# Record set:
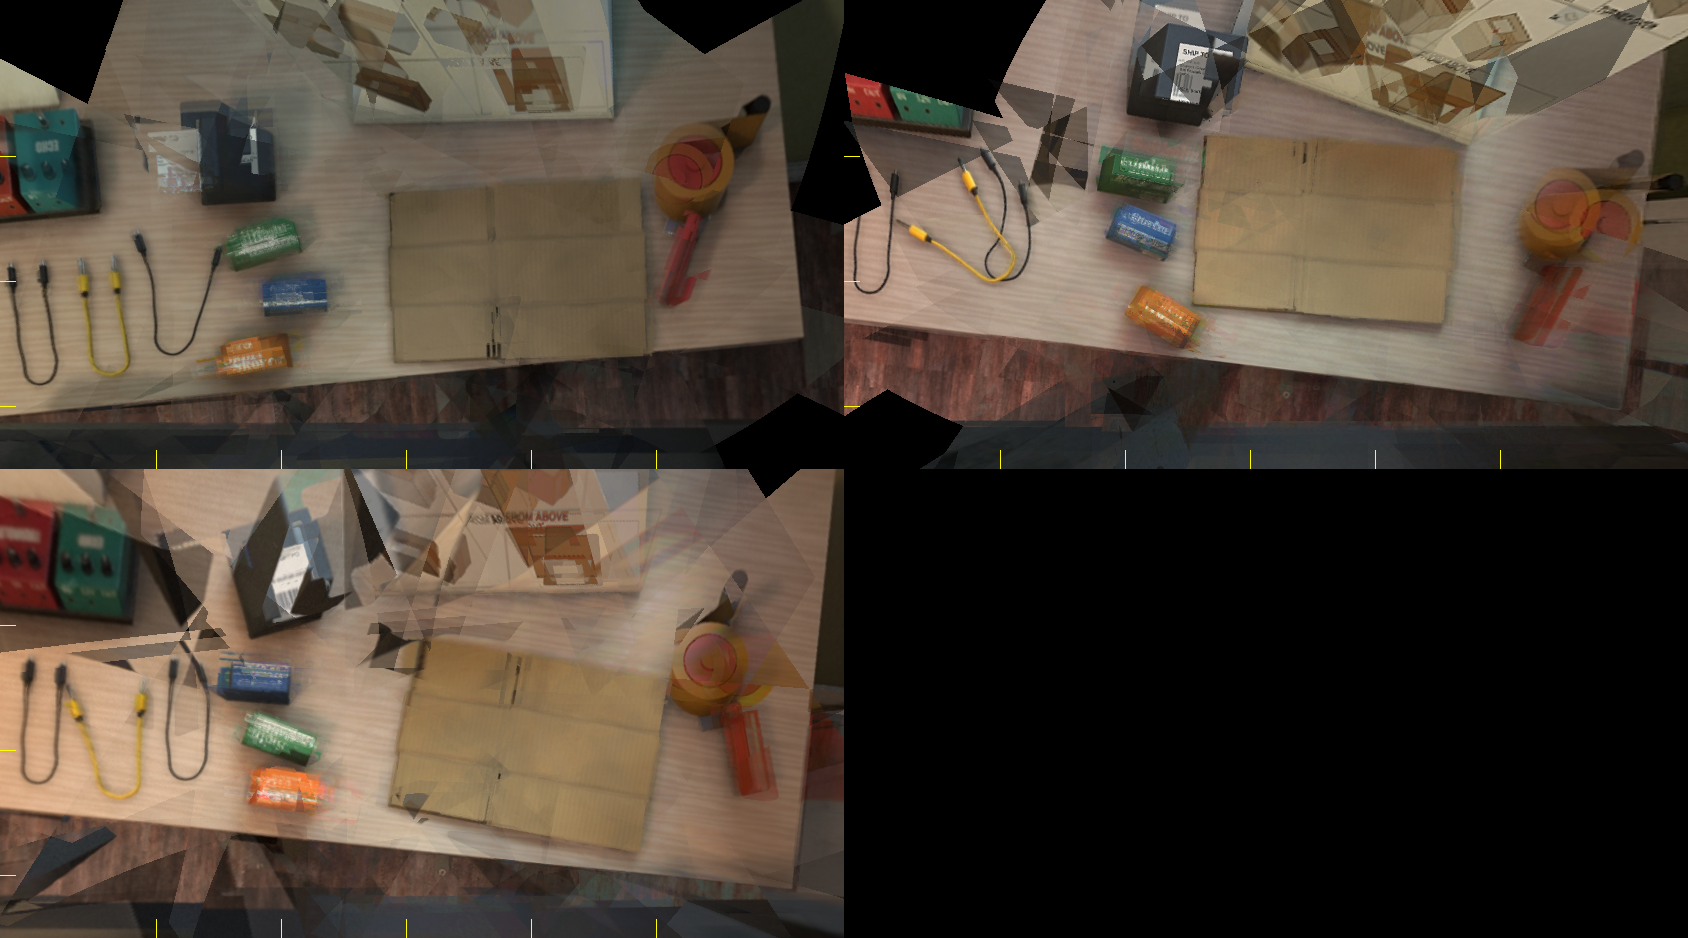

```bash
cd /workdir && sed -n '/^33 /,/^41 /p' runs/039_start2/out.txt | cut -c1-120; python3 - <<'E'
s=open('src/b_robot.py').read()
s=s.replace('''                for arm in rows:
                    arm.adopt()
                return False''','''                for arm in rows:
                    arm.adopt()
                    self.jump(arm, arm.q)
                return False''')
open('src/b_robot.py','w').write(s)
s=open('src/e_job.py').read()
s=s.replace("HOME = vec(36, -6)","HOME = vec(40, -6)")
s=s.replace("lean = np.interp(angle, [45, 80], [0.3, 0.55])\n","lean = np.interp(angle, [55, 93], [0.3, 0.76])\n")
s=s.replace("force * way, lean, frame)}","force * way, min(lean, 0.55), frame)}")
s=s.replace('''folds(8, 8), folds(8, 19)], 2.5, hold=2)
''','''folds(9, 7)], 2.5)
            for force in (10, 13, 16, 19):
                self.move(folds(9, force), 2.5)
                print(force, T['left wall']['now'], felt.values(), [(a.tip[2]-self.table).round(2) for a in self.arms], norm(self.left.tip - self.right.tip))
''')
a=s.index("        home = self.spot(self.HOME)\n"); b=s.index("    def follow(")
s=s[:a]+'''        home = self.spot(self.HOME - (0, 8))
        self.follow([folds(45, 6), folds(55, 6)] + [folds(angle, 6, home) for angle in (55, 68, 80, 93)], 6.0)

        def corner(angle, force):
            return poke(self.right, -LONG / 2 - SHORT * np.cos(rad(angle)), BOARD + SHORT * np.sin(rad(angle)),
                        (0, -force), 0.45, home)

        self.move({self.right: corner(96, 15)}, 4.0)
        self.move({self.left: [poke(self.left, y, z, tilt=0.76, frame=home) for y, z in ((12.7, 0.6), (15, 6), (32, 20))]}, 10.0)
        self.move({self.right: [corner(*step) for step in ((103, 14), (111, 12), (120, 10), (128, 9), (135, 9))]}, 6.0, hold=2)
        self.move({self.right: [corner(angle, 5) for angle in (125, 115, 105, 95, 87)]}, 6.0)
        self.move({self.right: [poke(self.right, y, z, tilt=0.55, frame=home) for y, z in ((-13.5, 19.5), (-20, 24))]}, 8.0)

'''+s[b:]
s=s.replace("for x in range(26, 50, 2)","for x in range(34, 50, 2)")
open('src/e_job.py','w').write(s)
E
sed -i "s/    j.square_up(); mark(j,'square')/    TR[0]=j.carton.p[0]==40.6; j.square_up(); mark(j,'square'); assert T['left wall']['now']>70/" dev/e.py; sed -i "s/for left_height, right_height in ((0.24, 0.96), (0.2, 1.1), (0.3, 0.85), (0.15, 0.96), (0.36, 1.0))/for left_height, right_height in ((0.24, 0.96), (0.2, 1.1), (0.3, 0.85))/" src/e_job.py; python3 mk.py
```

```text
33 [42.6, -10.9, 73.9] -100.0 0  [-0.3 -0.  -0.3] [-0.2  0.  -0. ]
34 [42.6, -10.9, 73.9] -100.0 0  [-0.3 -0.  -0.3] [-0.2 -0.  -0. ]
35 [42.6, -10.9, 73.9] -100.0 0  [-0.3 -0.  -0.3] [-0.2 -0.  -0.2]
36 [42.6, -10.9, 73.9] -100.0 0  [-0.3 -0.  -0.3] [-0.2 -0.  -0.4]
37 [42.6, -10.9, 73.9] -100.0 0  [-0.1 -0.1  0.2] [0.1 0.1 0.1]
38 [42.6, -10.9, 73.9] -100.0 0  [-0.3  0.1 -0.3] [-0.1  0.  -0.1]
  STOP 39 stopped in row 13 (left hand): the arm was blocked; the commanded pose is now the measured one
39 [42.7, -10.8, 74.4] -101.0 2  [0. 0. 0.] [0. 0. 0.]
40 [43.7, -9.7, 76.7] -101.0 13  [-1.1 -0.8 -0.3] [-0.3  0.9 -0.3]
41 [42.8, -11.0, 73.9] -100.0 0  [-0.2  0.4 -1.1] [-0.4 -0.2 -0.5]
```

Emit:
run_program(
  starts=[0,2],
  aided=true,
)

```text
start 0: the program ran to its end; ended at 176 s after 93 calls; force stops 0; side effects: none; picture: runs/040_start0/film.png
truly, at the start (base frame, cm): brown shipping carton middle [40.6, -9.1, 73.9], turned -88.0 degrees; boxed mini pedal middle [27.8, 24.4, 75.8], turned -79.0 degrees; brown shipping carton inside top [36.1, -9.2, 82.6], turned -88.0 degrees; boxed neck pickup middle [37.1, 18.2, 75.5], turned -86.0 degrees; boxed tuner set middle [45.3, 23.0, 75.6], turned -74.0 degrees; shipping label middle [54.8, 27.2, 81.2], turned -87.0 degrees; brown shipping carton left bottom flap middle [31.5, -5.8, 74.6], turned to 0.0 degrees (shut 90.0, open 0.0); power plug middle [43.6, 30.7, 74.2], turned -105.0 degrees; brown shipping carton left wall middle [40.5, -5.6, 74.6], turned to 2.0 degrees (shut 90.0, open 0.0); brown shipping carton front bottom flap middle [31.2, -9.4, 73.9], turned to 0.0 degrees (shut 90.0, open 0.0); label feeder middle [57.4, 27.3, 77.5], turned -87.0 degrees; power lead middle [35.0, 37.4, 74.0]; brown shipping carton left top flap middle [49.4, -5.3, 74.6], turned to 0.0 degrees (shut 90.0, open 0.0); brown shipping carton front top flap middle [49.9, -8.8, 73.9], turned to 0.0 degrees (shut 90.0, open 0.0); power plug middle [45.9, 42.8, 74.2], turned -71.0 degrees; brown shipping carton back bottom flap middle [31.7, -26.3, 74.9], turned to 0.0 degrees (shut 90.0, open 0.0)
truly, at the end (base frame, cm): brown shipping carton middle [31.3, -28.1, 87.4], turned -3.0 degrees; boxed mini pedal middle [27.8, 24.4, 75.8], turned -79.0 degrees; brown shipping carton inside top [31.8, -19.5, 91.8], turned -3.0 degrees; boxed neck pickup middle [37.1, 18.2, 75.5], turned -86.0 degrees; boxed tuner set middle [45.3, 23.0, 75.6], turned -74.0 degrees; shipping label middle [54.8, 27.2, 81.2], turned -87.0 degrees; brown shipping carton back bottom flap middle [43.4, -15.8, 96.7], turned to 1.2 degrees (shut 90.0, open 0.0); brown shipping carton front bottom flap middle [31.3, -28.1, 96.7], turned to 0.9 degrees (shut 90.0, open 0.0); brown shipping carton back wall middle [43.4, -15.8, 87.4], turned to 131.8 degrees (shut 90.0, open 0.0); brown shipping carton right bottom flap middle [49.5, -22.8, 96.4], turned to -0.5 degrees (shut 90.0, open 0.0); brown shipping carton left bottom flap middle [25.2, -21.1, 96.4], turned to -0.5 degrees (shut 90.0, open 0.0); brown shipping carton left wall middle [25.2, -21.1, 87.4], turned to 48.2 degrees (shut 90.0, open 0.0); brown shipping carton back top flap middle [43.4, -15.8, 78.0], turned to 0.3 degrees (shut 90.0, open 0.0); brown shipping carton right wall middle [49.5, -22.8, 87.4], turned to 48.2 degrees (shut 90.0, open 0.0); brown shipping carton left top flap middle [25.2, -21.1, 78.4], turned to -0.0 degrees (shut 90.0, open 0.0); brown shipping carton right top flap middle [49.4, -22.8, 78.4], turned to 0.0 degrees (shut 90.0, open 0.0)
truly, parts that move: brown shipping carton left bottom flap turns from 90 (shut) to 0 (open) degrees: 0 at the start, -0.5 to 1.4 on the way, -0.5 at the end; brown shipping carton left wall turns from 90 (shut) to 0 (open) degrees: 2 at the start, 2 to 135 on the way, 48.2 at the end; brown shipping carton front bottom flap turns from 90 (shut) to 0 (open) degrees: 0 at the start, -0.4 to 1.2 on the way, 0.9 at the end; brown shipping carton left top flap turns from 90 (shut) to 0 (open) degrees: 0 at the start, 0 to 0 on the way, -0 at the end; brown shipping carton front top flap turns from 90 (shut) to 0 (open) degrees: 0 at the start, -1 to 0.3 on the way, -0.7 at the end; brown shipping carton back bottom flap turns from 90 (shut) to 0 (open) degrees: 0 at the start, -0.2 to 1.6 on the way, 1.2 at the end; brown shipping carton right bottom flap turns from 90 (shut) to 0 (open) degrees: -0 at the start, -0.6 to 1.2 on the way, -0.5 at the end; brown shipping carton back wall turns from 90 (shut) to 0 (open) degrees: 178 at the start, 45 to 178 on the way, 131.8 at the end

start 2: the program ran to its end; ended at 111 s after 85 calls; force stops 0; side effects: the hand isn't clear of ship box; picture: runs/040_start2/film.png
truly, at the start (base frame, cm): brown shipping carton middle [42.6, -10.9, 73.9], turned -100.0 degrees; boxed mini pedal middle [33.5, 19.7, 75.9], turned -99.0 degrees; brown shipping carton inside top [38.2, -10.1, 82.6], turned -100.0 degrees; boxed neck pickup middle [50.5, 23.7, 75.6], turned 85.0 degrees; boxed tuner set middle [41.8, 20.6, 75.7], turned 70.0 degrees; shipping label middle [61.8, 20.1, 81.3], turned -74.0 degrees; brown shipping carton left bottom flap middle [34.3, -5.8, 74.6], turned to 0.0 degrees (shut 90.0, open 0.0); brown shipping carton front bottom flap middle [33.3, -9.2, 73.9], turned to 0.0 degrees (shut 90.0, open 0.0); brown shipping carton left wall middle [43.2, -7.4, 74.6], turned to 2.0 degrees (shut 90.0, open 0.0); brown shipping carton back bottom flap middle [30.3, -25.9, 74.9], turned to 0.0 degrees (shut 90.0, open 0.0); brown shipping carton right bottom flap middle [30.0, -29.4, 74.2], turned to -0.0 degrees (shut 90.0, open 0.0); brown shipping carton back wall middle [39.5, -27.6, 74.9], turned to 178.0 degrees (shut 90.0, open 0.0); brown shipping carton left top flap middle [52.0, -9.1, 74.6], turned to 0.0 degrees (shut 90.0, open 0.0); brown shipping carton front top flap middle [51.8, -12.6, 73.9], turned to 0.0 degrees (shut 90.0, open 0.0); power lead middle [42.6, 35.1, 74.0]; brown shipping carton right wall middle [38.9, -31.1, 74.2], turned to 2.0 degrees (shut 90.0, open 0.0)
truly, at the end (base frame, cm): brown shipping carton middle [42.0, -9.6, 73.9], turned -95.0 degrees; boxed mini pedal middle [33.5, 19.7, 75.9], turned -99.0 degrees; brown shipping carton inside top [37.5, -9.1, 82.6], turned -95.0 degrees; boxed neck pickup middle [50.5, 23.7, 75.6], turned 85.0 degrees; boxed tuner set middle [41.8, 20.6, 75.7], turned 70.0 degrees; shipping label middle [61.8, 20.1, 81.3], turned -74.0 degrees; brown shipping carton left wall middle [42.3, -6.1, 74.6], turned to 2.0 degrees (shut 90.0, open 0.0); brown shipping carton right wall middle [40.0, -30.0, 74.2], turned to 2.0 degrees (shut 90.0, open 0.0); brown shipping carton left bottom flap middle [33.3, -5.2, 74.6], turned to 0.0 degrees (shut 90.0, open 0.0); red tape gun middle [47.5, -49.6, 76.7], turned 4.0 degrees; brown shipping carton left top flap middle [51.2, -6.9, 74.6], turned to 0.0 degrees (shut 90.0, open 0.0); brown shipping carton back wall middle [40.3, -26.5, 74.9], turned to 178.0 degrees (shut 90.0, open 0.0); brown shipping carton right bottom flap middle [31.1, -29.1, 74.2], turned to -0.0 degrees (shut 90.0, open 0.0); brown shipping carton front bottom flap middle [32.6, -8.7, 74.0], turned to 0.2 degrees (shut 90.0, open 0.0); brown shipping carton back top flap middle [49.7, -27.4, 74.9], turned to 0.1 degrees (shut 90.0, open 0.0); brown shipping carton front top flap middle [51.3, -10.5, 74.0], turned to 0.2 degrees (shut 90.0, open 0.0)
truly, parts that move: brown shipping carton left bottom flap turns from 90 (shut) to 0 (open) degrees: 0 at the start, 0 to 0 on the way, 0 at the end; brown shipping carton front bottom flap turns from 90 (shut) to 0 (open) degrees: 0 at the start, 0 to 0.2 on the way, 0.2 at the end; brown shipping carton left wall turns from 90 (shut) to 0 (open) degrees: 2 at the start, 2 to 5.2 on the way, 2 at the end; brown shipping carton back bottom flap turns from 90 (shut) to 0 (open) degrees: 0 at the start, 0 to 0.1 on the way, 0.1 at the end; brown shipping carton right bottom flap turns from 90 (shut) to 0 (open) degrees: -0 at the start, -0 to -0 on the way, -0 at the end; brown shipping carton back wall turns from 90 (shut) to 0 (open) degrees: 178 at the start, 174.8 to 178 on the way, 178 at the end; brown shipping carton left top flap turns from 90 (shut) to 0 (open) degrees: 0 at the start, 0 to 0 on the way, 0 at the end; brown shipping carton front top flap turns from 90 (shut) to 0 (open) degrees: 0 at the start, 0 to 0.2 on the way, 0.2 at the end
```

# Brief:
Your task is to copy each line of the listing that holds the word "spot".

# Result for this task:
a=s.index("        home = self.spot(self.HOME)\n"); b=s.index("    def follow(")
s=s[:a]+'''        home = self.spot(self.HOME - (0, 8))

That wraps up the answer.